The Costs & Benefits of Pair Programming
Excellent article on pair programming, a key feature of Extreme Programming - XP. It set me thinking about the wider implications for knowledge work. The claimed benefits are:
* fewer bugs so cheaper overall
* more fun
* people learn best practice from each other
* project gainst robustness can can survive losing people - (nicely put as upping a project's 'truck number' - how many team members must a truck hit to take out the project?)
* programmers can 'tag wrestle' problems so that as one person't energy fails, the other can take over.
For me, as a KM practioner not working with software developers, I'm wondering where else it could be applied. I've had some great 'lock yourself in a room with a colleague' sessions. But these involved us working in parallel on different parts of the same task. Benefits were easy communication to clarify ideas, align interpretations and help out with blocks. They also reduced my tendency to find distraction tasks whenever I get stuck just out of a sense of social obligation. However, I find, say, drafting an e-mail with somebody else at the keyboard excruciating. I'd only do it when absence of errors and immediate consensus were so important that it was worth the agony (memo-type e-mails have to be right first time).

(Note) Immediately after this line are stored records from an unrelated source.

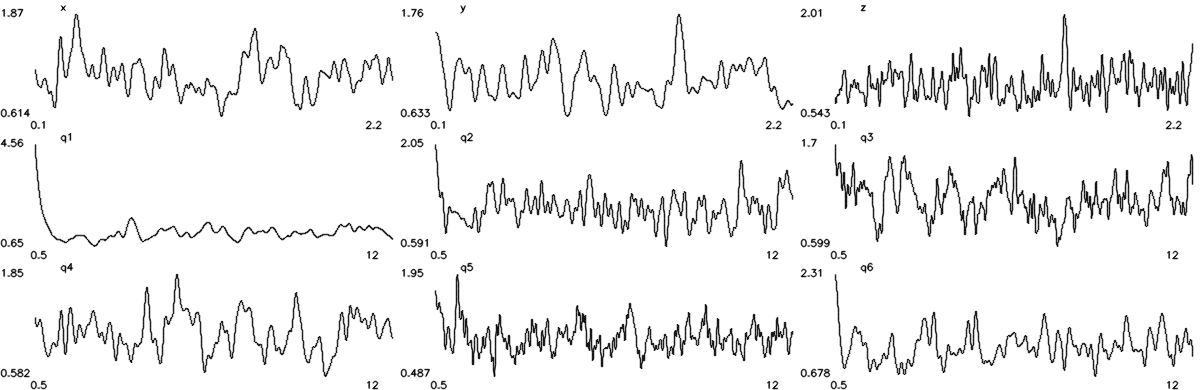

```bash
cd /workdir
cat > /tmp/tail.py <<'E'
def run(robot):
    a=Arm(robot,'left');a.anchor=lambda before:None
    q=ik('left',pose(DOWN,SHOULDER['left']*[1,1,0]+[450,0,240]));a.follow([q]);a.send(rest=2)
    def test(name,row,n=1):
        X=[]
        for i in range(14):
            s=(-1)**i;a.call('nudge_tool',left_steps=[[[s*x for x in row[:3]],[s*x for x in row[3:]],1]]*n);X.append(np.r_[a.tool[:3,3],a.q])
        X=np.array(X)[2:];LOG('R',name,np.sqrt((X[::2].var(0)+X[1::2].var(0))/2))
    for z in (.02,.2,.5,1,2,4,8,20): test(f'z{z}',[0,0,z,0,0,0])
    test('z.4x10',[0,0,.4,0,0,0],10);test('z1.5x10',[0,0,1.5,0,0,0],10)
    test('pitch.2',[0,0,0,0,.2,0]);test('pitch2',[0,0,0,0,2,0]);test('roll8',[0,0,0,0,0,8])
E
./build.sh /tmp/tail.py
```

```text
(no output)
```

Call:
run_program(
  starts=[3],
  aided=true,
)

The article also makes a link to apprenticeship and the legitimate peripheral participation concept of Lave and Wenger. If you consider non-IT work there are some good examples. It'd be quite natural for the apprentice salesman to work with the old hand on a pitch, for example, or think of apprenticeships in plumbing, building etc. What seems to be the barrier is that knowledge-workers are wedded to the solo-user norm of IT interfaces.